Red Cross probes emblem ‘misuse’

Red Cross probes emblem ‘misuse’

Red cross symbol

Misuse of the symbol undermines Red Cross neutrality

The International Committee of the Red Cross has voiced graveĀ  concern over what it says is Colombia’s apparent “deliberate misuse” of its symbol.

The ICRC said it had seen video footage that suggested the emblem was used deliberately in July’s military mission to free 15 hostages from rebel hands.

The government has apologised to the ICRC but also condemned the leak of the military video to Colombian TV.

Intentional misuse of the symbol would be a breach of the Geneva Conventions.

The Geneva-based ICRC says the footage shown on Colombian TV on Monday indicates that the emblem was being used before the operation to free the hostages from Farc guerrillas had even begun, indicating intentional misuse.

“If authenticated, these images would clearly establish an improper use of the Red Cross emblem, which we deplore,” said ICRC deputy director of operations Dominik Stillhart.

Mr Stillhart said they were seeking further clarification from the Colombian government.

‘Nervous soldier’

Rescuers tricked rebels into releasing French-Colombian politician Ingrid Betancourt and the other hostages by posing as international aid workers.

Colombian President Alvaro Uribe subsequently acknowledged that a Red Cross symbol was worn by a member of the military taking part in the 2 July rescue mission.

Colombian Defence Minsier Juan Manuel Santos (left) and armed forces chief Gen Freddy padilla (right) on 5 August

The leak of the video could amount to treason, the defence minister says

Mr Uribe said he had apologised to the Red Cross for the error, which he said had been made by a nervous soldier acting against orders.

Speaking on Tuesday, after the video was shown on Colombian TV, Defence Minister Juan Manuel Santos apologised again to the ICRC.

“The emblem…was used from the beginning of the operation.
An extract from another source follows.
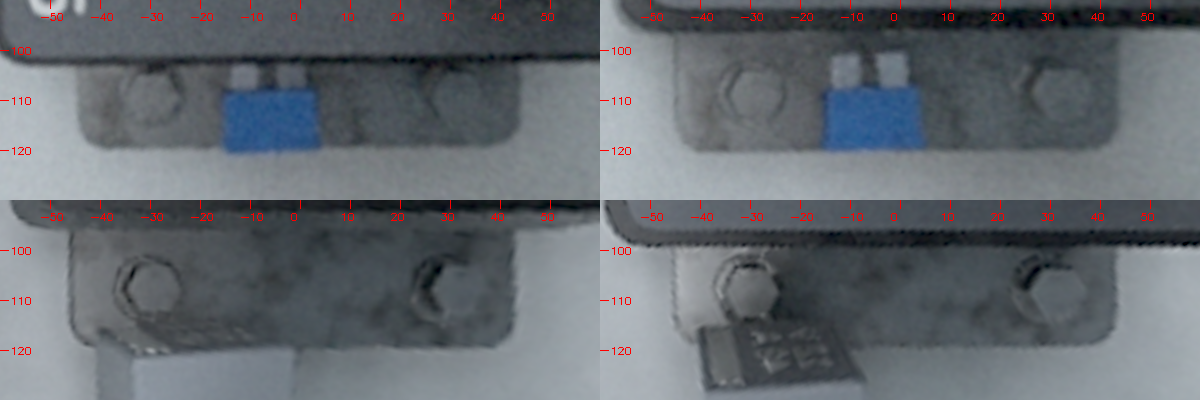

We are very sorry that this has happened. But the government, the president and (armed forces chief) General Padilla said the truth that we knew at the time,” Mr Santos said.

But Mr Santos also condemned the leak of the video, saying those responsible had been identified and would be punished.

“This video contains material that was leaked by members of the security forces, from our army. This leak was a product of disloyalty, possibly corruption or even treason because it puts at risk the lives of people who are dedicated to defending the fatherland,” he said.

Neutrality

The Colombian government has said the rescue was the result of long preparation, eavesdropping on rebel communications and deception of guerrillas on the ground, allowing the hostages to be liberated without loss of life.

Officials also stressed how the mission had been carried out without loss of life.

Falsely portraying military personnel as Red Cross workers is against the Geneva Conventions because it could put humanitarian workers at risk when carrying out missions in war zones.

It also undermines the neutrality of the Red Cross.

At the end of July, Farc guerrillas handed eight people they had kidnapped the week before to ICRC representatives, suggesting the rebels have not lost faith in the humanitarian organisation, correspondents say.

The Revolutionary Armed Forces of Colombia (Farc) have been fighting the Colombian state for more than four decades and are believed to still hold several hundred hostages.